Customer supplied fibre

Derek Slater and Tim Wu think that customers could build their own fibre connections to the net. Here is their paper. I haven’t read it yet but as I mentioned some months ago it sounds like an excellent idea. I have had a related idea here.

[Update: OK, I have now read the paper. It is excellent. Of course, I would think that as it seems to follow the line of thinking in my 2006 CEDA report. Customer-owned fibre is just one option in a raft of suggestions as to how to get local provision of broadband in place. The authors note that the chief barrier is likely to be the availability of what they call an Open Point of Presence connection to the Internet. That is the barrier we face in Australia. But they also argue that a tax credit for broadband investments by customers may be a good funding model. I agree.]

One thought on “Customer supplied fibre”

  1. Here is a paper on the idea

    To start the process any householder should be able to purchase their existing connection from their house to the Internet. As Telstra currently owns most (but in most cases we paid for them through the cost of our land) we should be able to purchase from Telstra for the depreciated value. If we want to upgrade our connection then we get a zero interest loan for 100 years from the Reserve Bank up to some maximum to help pay for the upgrade. The Reserve Bank prints the money for the loan. As the money will be spent on creating a new asset then it will not be inflationary. It will not appear in the “government books”.

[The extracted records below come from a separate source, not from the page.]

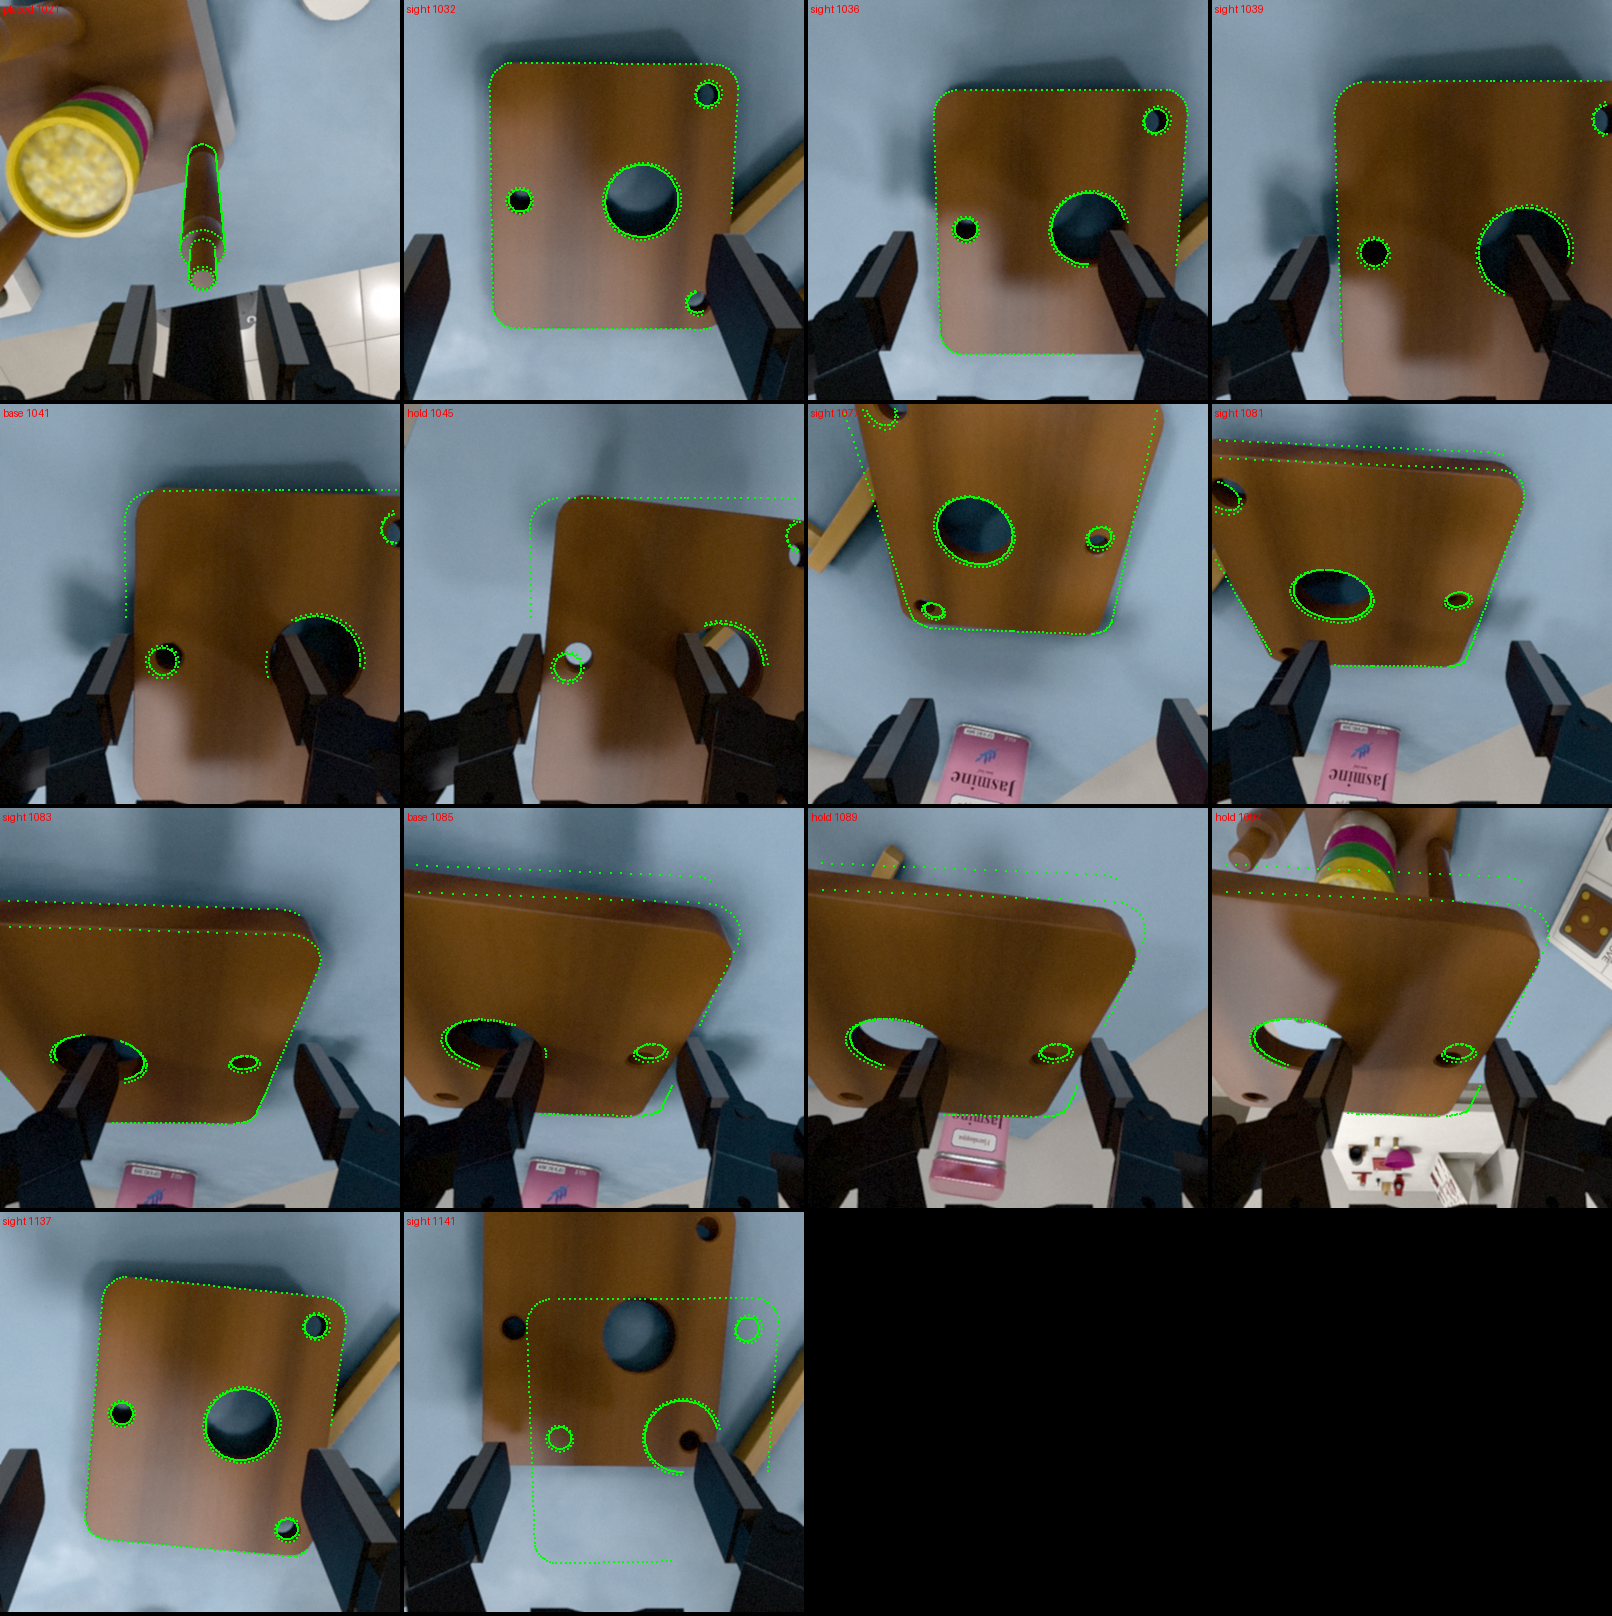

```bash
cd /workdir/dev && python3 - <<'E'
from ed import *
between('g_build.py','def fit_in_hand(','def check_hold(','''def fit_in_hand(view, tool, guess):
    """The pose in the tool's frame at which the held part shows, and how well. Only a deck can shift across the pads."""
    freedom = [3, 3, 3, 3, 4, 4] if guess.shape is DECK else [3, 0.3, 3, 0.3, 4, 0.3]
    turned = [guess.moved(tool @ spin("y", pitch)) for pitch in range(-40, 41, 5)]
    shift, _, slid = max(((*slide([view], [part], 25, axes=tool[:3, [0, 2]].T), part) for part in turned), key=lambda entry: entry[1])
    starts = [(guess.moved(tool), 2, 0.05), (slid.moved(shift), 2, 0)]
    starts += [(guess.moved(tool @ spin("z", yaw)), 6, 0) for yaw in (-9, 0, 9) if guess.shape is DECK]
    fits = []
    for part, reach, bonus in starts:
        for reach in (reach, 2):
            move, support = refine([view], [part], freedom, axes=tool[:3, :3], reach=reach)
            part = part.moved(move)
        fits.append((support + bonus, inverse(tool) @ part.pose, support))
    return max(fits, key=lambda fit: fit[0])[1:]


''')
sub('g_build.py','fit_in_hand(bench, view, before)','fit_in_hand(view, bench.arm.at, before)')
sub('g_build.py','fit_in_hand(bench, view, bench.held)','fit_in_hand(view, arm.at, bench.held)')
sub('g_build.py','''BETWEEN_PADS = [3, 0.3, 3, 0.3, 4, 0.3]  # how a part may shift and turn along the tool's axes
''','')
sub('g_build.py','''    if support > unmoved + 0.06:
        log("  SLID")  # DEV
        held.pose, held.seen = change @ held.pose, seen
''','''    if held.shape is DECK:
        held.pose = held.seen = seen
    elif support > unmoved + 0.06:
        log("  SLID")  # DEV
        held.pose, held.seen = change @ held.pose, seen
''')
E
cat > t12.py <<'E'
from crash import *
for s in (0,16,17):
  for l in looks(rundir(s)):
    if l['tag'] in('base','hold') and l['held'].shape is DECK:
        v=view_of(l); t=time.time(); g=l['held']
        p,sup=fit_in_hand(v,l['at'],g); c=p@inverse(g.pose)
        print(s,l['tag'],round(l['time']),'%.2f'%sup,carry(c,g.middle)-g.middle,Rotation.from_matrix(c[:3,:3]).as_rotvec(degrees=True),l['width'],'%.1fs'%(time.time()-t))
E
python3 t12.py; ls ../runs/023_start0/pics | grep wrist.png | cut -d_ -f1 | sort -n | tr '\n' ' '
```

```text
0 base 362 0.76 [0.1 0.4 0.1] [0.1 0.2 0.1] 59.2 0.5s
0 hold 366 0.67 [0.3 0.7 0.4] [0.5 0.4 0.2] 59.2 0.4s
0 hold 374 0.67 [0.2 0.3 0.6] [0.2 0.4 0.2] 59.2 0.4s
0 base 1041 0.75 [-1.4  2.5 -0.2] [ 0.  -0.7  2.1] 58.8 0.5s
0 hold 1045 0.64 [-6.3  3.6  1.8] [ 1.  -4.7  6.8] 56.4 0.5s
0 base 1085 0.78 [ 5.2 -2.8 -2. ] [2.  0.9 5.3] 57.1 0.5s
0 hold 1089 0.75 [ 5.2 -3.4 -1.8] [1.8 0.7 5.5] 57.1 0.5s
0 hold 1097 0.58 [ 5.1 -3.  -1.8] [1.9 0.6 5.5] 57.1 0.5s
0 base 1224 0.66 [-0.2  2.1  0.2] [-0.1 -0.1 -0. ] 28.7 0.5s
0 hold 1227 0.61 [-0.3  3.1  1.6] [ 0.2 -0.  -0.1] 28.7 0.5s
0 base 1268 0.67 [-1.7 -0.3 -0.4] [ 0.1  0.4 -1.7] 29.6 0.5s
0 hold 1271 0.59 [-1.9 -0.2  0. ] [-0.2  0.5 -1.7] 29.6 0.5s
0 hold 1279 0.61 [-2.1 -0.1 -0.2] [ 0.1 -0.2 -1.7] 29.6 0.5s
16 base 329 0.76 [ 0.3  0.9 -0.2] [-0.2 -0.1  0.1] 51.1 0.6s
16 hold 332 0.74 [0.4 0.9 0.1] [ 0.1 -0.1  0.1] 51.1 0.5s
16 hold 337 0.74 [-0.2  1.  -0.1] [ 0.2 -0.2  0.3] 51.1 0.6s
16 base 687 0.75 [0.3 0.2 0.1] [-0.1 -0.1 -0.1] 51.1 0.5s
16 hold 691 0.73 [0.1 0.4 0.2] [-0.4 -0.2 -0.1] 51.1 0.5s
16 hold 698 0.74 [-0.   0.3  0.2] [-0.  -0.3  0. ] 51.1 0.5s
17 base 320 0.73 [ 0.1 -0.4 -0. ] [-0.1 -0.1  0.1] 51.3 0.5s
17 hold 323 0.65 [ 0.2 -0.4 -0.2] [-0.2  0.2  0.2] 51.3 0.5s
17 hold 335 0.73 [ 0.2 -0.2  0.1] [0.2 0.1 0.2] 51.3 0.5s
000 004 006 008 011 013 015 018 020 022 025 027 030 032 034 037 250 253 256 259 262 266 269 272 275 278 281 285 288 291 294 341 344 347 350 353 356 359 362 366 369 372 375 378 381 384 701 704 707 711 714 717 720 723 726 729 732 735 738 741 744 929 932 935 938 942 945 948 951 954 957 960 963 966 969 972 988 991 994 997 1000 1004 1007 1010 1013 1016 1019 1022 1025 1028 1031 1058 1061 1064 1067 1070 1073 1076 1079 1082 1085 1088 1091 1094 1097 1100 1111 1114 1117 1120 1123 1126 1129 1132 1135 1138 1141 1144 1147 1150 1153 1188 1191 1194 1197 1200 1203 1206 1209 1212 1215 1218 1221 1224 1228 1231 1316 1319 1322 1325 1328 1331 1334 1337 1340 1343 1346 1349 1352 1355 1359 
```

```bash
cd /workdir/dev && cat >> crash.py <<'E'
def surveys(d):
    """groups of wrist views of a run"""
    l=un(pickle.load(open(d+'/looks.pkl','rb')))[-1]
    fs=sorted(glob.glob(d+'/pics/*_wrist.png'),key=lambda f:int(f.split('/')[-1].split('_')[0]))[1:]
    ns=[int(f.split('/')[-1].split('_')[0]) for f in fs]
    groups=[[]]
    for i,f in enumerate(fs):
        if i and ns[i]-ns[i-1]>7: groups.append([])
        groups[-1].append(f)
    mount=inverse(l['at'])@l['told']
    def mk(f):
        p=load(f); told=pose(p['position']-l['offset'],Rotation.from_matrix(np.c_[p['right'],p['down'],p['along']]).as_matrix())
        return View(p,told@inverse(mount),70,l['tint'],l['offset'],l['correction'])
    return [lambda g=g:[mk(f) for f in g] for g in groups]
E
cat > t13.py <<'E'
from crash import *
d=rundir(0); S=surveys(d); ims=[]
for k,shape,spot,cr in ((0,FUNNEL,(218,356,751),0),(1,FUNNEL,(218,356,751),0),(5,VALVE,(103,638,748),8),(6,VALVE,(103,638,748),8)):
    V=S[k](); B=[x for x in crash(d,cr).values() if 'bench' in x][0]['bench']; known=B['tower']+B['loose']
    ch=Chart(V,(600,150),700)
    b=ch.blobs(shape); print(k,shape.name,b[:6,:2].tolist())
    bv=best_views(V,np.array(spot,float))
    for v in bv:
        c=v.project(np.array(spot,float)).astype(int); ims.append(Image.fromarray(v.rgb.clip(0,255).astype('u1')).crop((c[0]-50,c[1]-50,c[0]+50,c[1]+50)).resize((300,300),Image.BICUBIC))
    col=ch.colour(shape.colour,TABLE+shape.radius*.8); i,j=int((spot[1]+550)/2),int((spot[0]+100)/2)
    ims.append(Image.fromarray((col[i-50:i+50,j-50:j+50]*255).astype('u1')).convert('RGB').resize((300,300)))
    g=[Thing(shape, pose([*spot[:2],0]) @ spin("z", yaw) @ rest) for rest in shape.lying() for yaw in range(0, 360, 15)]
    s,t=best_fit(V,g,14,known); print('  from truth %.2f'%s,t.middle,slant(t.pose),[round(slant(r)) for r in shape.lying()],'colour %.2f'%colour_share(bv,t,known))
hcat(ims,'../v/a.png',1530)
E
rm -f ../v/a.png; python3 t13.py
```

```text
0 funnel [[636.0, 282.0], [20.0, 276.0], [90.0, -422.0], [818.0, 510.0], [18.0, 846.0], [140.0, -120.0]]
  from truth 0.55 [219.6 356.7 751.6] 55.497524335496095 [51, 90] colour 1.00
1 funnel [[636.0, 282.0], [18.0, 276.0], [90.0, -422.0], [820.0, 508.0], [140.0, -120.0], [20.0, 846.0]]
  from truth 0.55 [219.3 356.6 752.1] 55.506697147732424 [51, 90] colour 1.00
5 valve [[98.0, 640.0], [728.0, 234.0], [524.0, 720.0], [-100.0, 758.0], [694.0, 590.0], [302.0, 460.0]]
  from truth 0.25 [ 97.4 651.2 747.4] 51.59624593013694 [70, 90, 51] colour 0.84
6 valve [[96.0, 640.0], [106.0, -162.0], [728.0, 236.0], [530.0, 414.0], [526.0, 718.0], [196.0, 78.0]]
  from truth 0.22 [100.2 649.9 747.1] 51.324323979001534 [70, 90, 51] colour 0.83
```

    The Reserve Bank ups the fractional reserve amount that banks have to hold and so reduces the amount of new money the banks create through loans – which they seem to be reluctant to do anyway. So fund broadband, create a true market for the last mile all at no cost to the government. Seems like a winner for everyone including Telstra as they will get most of the new business of supplying new and upgraded infrastructure – and we can also get rid of many telecommunications regulations.